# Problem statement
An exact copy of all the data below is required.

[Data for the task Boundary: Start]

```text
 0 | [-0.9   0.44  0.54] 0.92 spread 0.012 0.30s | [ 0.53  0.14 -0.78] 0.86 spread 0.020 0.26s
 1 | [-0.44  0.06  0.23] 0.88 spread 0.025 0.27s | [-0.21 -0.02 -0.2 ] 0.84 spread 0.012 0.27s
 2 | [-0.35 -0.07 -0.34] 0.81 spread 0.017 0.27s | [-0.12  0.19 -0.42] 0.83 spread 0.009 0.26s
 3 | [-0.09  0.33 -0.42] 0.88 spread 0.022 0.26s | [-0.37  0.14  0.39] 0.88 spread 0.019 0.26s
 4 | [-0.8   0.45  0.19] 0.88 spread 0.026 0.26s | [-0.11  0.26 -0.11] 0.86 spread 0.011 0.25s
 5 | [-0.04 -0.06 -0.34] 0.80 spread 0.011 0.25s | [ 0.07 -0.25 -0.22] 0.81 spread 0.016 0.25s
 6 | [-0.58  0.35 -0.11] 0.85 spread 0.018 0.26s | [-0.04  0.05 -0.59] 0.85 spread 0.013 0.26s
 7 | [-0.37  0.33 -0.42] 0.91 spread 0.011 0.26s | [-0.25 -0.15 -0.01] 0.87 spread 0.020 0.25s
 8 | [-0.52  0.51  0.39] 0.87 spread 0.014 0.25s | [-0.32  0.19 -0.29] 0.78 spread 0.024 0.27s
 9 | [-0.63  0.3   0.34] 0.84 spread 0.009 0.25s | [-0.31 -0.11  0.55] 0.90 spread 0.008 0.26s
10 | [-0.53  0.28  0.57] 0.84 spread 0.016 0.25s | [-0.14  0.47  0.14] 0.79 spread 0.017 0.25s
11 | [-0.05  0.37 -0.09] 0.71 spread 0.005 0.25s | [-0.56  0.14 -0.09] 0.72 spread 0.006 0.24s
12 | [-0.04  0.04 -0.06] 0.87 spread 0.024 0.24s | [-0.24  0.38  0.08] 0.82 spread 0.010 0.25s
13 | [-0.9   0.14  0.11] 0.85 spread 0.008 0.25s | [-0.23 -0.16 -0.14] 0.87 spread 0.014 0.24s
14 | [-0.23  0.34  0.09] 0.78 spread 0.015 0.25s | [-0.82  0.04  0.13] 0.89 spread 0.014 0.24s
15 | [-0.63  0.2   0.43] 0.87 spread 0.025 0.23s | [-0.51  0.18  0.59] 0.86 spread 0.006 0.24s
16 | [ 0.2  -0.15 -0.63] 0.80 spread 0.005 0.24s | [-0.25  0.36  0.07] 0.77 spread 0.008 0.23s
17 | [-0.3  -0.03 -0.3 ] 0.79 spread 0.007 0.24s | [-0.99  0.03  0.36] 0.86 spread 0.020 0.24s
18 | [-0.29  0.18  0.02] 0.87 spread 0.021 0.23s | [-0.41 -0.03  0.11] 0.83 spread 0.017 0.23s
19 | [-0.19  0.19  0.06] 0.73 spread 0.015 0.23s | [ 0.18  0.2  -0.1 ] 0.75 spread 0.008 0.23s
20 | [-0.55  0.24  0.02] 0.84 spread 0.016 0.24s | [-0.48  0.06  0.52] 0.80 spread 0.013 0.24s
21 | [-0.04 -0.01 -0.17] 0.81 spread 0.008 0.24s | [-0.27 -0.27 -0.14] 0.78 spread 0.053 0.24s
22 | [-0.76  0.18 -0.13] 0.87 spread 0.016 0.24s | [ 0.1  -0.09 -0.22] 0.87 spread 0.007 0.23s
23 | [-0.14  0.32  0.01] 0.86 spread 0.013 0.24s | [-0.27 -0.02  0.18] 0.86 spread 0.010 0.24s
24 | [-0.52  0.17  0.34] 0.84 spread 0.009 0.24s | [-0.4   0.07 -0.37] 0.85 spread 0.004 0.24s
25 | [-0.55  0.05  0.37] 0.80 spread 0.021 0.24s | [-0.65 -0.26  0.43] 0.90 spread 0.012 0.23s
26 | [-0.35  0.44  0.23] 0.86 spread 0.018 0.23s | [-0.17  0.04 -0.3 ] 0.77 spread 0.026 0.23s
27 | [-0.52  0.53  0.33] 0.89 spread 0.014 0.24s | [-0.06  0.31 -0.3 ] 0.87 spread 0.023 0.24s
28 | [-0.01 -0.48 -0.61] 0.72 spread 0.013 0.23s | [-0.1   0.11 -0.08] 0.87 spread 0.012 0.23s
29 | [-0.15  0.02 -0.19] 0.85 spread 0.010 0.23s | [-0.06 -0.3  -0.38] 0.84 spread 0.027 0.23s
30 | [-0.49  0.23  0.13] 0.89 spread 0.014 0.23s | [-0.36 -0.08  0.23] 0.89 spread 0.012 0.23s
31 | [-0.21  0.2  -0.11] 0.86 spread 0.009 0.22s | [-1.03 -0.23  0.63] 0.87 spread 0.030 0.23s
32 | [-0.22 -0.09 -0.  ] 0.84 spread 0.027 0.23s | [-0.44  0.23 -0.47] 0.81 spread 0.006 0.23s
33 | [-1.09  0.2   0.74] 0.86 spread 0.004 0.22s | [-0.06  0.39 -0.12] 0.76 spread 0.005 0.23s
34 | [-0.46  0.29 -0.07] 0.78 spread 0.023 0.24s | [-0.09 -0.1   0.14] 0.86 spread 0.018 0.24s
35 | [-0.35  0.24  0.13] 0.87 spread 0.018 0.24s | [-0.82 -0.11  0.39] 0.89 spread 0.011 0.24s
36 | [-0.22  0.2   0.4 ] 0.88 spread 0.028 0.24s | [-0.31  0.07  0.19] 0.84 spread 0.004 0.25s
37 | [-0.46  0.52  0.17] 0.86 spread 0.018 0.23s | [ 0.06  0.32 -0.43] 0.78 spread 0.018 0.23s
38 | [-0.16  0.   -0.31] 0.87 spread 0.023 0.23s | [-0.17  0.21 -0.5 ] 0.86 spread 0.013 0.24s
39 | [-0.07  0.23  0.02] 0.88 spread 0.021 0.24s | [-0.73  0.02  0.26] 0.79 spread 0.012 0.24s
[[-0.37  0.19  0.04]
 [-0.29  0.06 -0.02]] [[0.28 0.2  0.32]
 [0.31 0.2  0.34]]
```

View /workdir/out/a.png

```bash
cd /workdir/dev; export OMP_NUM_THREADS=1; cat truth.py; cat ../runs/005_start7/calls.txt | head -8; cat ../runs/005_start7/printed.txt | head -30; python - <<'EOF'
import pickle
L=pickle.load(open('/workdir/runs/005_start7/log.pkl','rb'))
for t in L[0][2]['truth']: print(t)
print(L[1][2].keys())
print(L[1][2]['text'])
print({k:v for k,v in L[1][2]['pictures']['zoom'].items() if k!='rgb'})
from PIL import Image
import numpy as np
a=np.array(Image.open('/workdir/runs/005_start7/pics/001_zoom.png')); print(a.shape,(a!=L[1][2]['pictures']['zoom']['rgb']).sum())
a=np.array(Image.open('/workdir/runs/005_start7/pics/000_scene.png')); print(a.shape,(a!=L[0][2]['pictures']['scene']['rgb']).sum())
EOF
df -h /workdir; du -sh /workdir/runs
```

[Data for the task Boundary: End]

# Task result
```text
 0 | [-0.9   0.44  0.54] 0.92 spread 0.012 0.30s | [ 0.53  0.14 -0.78] 0.86 spread 0.020 0.26s
 1 | [-0.44  0.06  0.23] 0.88 spread 0.025 0.27s | [-0.21 -0.02 -0.2 ] 0.84 spread 0.012 0.27s
 2 | [-0.35 -0.07 -0.34] 0.81 spread 0.017 0.27s | [-0.12  0.19 -0.42] 0.83 spread 0.009 0.26s
 3 | [-0.09  0.33 -0.42] 0.88 spread 0.022 0.26s | [-0.37  0.14  0.39] 0.88 spread 0.019 0.26s
 4 | [-0.8   0.45  0.19] 0.88 spread 0.026 0.26s | [-0.11  0.26 -0.11] 0.86 spread 0.011 0.25s
 5 | [-0.04 -0.06 -0.34] 0.80 spread 0.011 0.25s | [ 0.07 -0.25 -0.22] 0.81 spread 0.016 0.25s
 6 | [-0.58  0.35 -0.11] 0.85 spread 0.018 0.26s | [-0.04  0.05 -0.59] 0.85 spread 0.013 0.26s
 7 | [-0.37  0.33 -0.42] 0.91 spread 0.011 0.26s | [-0.25 -0.15 -0.01] 0.87 spread 0.020 0.25s
 8 | [-0.52  0.51  0.39] 0.87 spread 0.014 0.25s | [-0.32  0.19 -0.29] 0.78 spread 0.024 0.27s
 9 | [-0.63  0.3   0.34] 0.84 spread 0.009 0.25s | [-0.31 -0.11  0.55] 0.90 spread 0.008 0.26s
10 | [-0.53  0.28  0.57] 0.84 spread 0.016 0.25s | [-0.14  0.47  0.14] 0.79 spread 0.017 0.25s
11 | [-0.05  0.37 -0.09] 0.71 spread 0.005 0.25s | [-0.56  0.14 -0.09] 0.72 spread 0.006 0.24s
12 | [-0.04  0.04 -0.06] 0.87 spread 0.024 0.24s | [-0.24  0.38  0.08] 0.82 spread 0.010 0.25s
13 | [-0.9   0.14  0.11] 0.85 spread 0.008 0.25s | [-0.23 -0.16 -0.14] 0.87 spread 0.014 0.24s
14 | [-0.23  0.34  0.09] 0.78 spread 0.015 0.25s | [-0.82  0.04  0.13] 0.89 spread 0.014 0.24s
15 | [-0.63  0.2   0.43] 0.87 spread 0.025 0.23s | [-0.51  0.18  0.59] 0.86 spread 0.006 0.24s
16 | [ 0.2  -0.15 -0.63] 0.80 spread 0.005 0.24s | [-0.25  0.36  0.07] 0.77 spread 0.008 0.23s
17 | [-0.3  -0.03 -0.3 ] 0.79 spread 0.007 0.24s | [-0.99  0.03  0.36] 0.86 spread 0.020 0.24s
18 | [-0.29  0.18  0.02] 0.87 spread 0.021 0.23s | [-0.41 -0.03  0.11] 0.83 spread 0.017 0.23s
19 | [-0.19  0.19  0.06] 0.73 spread 0.015 0.23s | [ 0.18  0.2  -0.1 ] 0.75 spread 0.008 0.23s
20 | [-0.55  0.24  0.02] 0.84 spread 0.016 0.24s | [-0.48  0.06  0.52] 0.80 spread 0.013 0.24s
21 | [-0.04 -0.01 -0.17] 0.81 spread 0.008 0.24s | [-0.27 -0.27 -0.14] 0.78 spread 0.053 0.24s
22 | [-0.76  0.18 -0.13] 0.87 spread 0.016 0.24s | [ 0.1  -0.09 -0.22] 0.87 spread 0.007 0.23s
23 | [-0.14  0.32  0.01] 0.86 spread 0.013 0.24s | [-0.27 -0.02  0.18] 0.86 spread 0.010 0.24s
24 | [-0.52  0.17  0.34] 0.84 spread 0.009 0.24s | [-0.4   0.07 -0.37] 0.85 spread 0.004 0.24s
25 | [-0.55  0.05  0.37] 0.80 spread 0.021 0.24s | [-0.65 -0.26  0.43] 0.90 spread 0.012 0.23s
26 | [-0.35  0.44  0.23] 0.86 spread 0.018 0.23s | [-0.17  0.04 -0.3 ] 0.77 spread 0.026 0.23s
27 | [-0.52  0.53  0.33] 0.89 spread 0.014 0.24s | [-0.06  0.31 -0.3 ] 0.87 spread 0.023 0.24s
28 | [-0.01 -0.48 -0.61] 0.72 spread 0.013 0.23s | [-0.1   0.11 -0.08] 0.87 spread 0.012 0.23s
29 | [-0.15  0.02 -0.19] 0.85 spread 0.010 0.23s | [-0.06 -0.3  -0.38] 0.84 spread 0.027 0.23s
30 | [-0.49  0.23  0.13] 0.89 spread 0.014 0.23s | [-0.36 -0.08  0.23] 0.89 spread 0.012 0.23s
31 | [-0.21  0.2  -0.11] 0.86 spread 0.009 0.22s | [-1.03 -0.23  0.63] 0.87 spread 0.030 0.23s
32 | [-0.22 -0.09 -0.  ] 0.84 spread 0.027 0.23s | [-0.44  0.23 -0.47] 0.81 spread 0.006 0.23s
33 | [-1.09  0.2   0.74] 0.86 spread 0.004 0.22s | [-0.06  0.39 -0.12] 0.76 spread 0.005 0.23s
34 | [-0.46  0.29 -0.07] 0.78 spread 0.023 0.24s | [-0.09 -0.1   0.14] 0.86 spread 0.018 0.24s
35 | [-0.35  0.24  0.13] 0.87 spread 0.018 0.24s | [-0.82 -0.11  0.39] 0.89 spread 0.011 0.24s
36 | [-0.22  0.2   0.4 ] 0.88 spread 0.028 0.24s | [-0.31  0.07  0.19] 0.84 spread 0.004 0.25s
37 | [-0.46  0.52  0.17] 0.86 spread 0.018 0.23s | [ 0.06  0.32 -0.43] 0.78 spread 0.018 0.23s
38 | [-0.16  0.   -0.31] 0.87 spread 0.023 0.23s | [-0.17  0.21 -0.5 ] 0.86 spread 0.013 0.24s
39 | [-0.07  0.23  0.02] 0.88 spread 0.021 0.24s | [-0.73  0.02  0.26] 0.79 spread 0.012 0.24s
[[-0.37  0.19  0.04]
 [-0.29  0.06 -0.02]] [[0.28 0.2  0.32]
 [0.31 0.2  0.34]]
```

View /workdir/out/a.png

```bash
cd /workdir/dev; export OMP_NUM_THREADS=1; cat truth.py; cat ../runs/005_start7/calls.txt | head -8; cat ../runs/005_start7/printed.txt | head -30; python - <<'EOF'
import pickle
L=pickle.load(open('/workdir/runs/005_start7/log.pkl','rb'))
for t in L[0][2]['truth']: print(t)
print(L[1][2].keys())
print(L[1][2]['text'])
print({k:v for k,v in L[1][2]['pictures']['zoom'].items() if k!='rgb'})
from PIL import Image
import numpy as np
a=np.array(Image.open('/workdir/runs/005_start7/pics/001_zoom.png')); print(a.shape,(a!=L[1][2]['pictures']['zoom']['rgb']).sum())
a=np.array(Image.open('/workdir/runs/005_start7/pics/000_scene.png')); print(a.shape,(a!=L[0][2]['pictures']['scene']['rgb']).sum())
EOF
df -h /workdir; du -sh /workdir/runs
```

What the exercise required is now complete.